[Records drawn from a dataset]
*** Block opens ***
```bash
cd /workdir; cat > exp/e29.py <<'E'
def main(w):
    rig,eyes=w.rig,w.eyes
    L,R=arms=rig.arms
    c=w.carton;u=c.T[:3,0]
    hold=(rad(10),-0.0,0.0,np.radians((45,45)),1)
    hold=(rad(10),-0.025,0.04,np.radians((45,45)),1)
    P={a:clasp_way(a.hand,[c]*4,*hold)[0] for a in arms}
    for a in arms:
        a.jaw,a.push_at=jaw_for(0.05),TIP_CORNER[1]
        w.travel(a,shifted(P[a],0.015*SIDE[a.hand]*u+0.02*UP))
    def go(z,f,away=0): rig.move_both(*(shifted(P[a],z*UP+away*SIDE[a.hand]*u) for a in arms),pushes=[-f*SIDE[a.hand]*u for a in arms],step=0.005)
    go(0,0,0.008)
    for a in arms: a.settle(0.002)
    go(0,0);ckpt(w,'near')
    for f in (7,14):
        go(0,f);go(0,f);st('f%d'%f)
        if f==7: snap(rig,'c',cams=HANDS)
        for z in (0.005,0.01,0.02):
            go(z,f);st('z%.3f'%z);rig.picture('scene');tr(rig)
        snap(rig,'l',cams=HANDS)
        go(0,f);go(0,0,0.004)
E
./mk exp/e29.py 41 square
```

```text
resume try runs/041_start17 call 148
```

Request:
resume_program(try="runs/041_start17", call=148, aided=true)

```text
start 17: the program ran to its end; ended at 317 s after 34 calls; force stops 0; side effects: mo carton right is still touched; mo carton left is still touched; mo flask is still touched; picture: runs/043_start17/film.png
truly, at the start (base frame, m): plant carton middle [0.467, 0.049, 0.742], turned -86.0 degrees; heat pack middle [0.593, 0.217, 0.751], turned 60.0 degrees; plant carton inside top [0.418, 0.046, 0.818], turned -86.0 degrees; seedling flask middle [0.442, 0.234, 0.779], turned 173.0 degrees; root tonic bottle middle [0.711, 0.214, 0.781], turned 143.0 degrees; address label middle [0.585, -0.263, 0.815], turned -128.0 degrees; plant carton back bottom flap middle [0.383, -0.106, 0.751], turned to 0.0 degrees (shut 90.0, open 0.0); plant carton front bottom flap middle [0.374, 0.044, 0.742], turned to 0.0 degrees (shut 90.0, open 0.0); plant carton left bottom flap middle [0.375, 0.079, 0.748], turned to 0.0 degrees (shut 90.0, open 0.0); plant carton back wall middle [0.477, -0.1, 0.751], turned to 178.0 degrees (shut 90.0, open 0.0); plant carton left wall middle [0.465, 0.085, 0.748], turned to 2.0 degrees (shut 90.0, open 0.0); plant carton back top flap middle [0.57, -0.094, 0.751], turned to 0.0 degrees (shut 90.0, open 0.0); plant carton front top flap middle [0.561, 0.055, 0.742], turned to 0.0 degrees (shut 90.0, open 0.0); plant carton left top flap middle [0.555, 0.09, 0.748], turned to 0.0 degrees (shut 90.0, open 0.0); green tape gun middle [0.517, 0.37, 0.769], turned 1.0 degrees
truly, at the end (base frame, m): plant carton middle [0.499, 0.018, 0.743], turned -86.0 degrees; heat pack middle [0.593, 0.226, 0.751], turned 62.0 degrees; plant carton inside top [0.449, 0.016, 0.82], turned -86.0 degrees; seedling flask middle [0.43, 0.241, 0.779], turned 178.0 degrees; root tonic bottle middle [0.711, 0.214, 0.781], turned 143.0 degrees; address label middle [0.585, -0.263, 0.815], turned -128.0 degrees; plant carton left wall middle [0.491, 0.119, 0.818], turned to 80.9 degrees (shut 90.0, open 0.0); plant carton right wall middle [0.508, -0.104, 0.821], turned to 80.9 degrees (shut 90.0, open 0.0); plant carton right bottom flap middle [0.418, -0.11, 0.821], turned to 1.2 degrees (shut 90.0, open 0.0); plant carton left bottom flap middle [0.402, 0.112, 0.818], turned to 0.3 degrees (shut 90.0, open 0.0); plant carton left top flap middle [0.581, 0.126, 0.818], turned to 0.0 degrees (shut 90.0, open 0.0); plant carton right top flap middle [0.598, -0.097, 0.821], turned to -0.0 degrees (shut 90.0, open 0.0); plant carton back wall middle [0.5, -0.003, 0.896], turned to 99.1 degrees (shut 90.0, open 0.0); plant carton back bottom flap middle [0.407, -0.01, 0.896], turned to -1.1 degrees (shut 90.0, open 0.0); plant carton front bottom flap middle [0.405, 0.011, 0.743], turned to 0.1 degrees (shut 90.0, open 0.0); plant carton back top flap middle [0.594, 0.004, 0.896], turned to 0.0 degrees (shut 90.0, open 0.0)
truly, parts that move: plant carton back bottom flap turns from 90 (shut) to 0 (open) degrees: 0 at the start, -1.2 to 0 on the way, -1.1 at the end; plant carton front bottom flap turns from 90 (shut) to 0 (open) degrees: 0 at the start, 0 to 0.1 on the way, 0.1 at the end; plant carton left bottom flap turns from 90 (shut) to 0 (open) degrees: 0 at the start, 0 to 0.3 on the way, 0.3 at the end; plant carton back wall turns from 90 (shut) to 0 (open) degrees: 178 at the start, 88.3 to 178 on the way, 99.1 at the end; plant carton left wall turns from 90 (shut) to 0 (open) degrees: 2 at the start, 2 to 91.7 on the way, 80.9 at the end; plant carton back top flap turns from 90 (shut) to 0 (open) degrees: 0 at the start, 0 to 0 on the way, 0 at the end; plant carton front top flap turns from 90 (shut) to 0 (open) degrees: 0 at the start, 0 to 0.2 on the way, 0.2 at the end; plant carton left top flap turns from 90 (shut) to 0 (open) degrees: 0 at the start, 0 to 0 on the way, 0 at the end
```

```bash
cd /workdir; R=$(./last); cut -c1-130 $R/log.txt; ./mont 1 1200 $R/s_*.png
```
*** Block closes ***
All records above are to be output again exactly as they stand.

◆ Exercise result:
```bash
cd /workdir; cat > exp/e29.py <<'E'
def main(w):
    rig,eyes=w.rig,w.eyes
    L,R=arms=rig.arms
    c=w.carton;u=c.T[:3,0]
    hold=(rad(10),-0.0,0.0,np.radians((45,45)),1)
    hold=(rad(10),-0.025,0.04,np.radians((45,45)),1)
    P={a:clasp_way(a.hand,[c]*4,*hold)[0] for a in arms}
    for a in arms:
        a.jaw,a.push_at=jaw_for(0.05),TIP_CORNER[1]
        w.travel(a,shifted(P[a],0.015*SIDE[a.hand]*u+0.02*UP))
    def go(z,f,away=0): rig.move_both(*(shifted(P[a],z*UP+away*SIDE[a.hand]*u) for a in arms),pushes=[-f*SIDE[a.hand]*u for a in arms],step=0.005)
    go(0,0,0.008)
    for a in arms: a.settle(0.002)
    go(0,0);ckpt(w,'near')
    for f in (7,14):
        go(0,f);go(0,f);st('f%d'%f)
        if f==7: snap(rig,'c',cams=HANDS)
        for z in (0.005,0.01,0.02):
            go(z,f);st('z%.3f'%z);rig.picture('scene');tr(rig)
        snap(rig,'l',cams=HANDS)
        go(0,f);go(0,0,0.004)
E
./mk exp/e29.py 41 square
```

```text
resume try runs/041_start17 call 148
```

Request:
resume_program(try="runs/041_start17", call=148, aided=true)

```text
start 17: the program ran to its end; ended at 317 s after 34 calls; force stops 0; side effects: mo carton right is still touched; mo carton left is still touched; mo flask is still touched; picture: runs/043_start17/film.png
truly, at the start (base frame, m): plant carton middle [0.467, 0.049, 0.742], turned -86.0 degrees; heat pack middle [0.593, 0.217, 0.751], turned 60.0 degrees; plant carton inside top [0.418, 0.046, 0.818], turned -86.0 degrees; seedling flask middle [0.442, 0.234, 0.779], turned 173.0 degrees; root tonic bottle middle [0.711, 0.214, 0.781], turned 143.0 degrees; address label middle [0.585, -0.263, 0.815], turned -128.0 degrees; plant carton back bottom flap middle [0.383, -0.106, 0.751], turned to 0.0 degrees (shut 90.0, open 0.0); plant carton front bottom flap middle [0.374, 0.044, 0.742], turned to 0.0 degrees (shut 90.0, open 0.0); plant carton left bottom flap middle [0.375, 0.079, 0.748], turned to 0.0 degrees (shut 90.0, open 0.0); plant carton back wall middle [0.477, -0.1, 0.751], turned to 178.0 degrees (shut 90.0, open 0.0); plant carton left wall middle [0.465, 0.085, 0.748], turned to 2.0 degrees (shut 90.0, open 0.0); plant carton back top flap middle [0.57, -0.094, 0.751], turned to 0.0 degrees (shut 90.0, open 0.0); plant carton front top flap middle [0.561, 0.055, 0.742], turned to 0.0 degrees (shut 90.0, open 0.0); plant carton left top flap middle [0.555, 0.09, 0.748], turned to 0.0 degrees (shut 90.0, open 0.0); green tape gun middle [0.517, 0.37, 0.769], turned 1.0 degrees
truly, at the end (base frame, m): plant carton middle [0.499, 0.018, 0.743], turned -86.0 degrees; heat pack middle [0.593, 0.226, 0.751], turned 62.0 degrees; plant carton inside top [0.449, 0.016, 0.82], turned -86.0 degrees; seedling flask middle [0.43, 0.241, 0.779], turned 178.0 degrees; root tonic bottle middle [0.711, 0.214, 0.781], turned 143.0 degrees; address label middle [0.585, -0.263, 0.815], turned -128.0 degrees; plant carton left wall middle [0.491, 0.119, 0.818], turned to 80.9 degrees (shut 90.0, open 0.0); plant carton right wall middle [0.508, -0.104, 0.821], turned to 80.9 degrees (shut 90.0, open 0.0); plant carton right bottom flap middle [0.418, -0.11, 0.821], turned to 1.2 degrees (shut 90.0, open 0.0); plant carton left bottom flap middle [0.402, 0.112, 0.818], turned to 0.3 degrees (shut 90.0, open 0.0); plant carton left top flap middle [0.581, 0.126, 0.818], turned to 0.0 degrees (shut 90.0, open 0.0); plant carton right top flap middle [0.598, -0.097, 0.821], turned to -0.0 degrees (shut 90.0, open 0.0); plant carton back wall middle [0.5, -0.003, 0.896], turned to 99.1 degrees (shut 90.0, open 0.0); plant carton back bottom flap middle [0.407, -0.01, 0.896], turned to -1.1 degrees (shut 90.0, open 0.0); plant carton front bottom flap middle [0.405, 0.011, 0.743], turned to 0.1 degrees (shut 90.0, open 0.0); plant carton back top flap middle [0.594, 0.004, 0.896], turned to 0.0 degrees (shut 90.0, open 0.0)
truly, parts that move: plant carton back bottom flap turns from 90 (shut) to 0 (open) degrees: 0 at the start, -1.2 to 0 on the way, -1.1 at the end; plant carton front bottom flap turns from 90 (shut) to 0 (open) degrees: 0 at the start, 0 to 0.1 on the way, 0.1 at the end; plant carton left bottom flap turns from 90 (shut) to 0 (open) degrees: 0 at the start, 0 to 0.3 on the way, 0.3 at the end; plant carton back wall turns from 90 (shut) to 0 (open) degrees: 178 at the start, 88.3 to 178 on the way, 99.1 at the end; plant carton left wall turns from 90 (shut) to 0 (open) degrees: 2 at the start, 2 to 91.7 on the way, 80.9 at the end; plant carton back top flap turns from 90 (shut) to 0 (open) degrees: 0 at the start, 0 to 0 on the way, 0 at the end; plant carton front top flap turns from 90 (shut) to 0 (open) degrees: 0 at the start, 0 to 0.2 on the way, 0.2 at the end; plant carton left top flap turns from 90 (shut) to 0 (open) degrees: 0 at the start, 0 to 0 on the way, 0 at the end
```

```bash
cd /workdir; R=$(./last); cut -c1-130 $R/log.txt; ./mont 1 1200 $R/s_*.png
```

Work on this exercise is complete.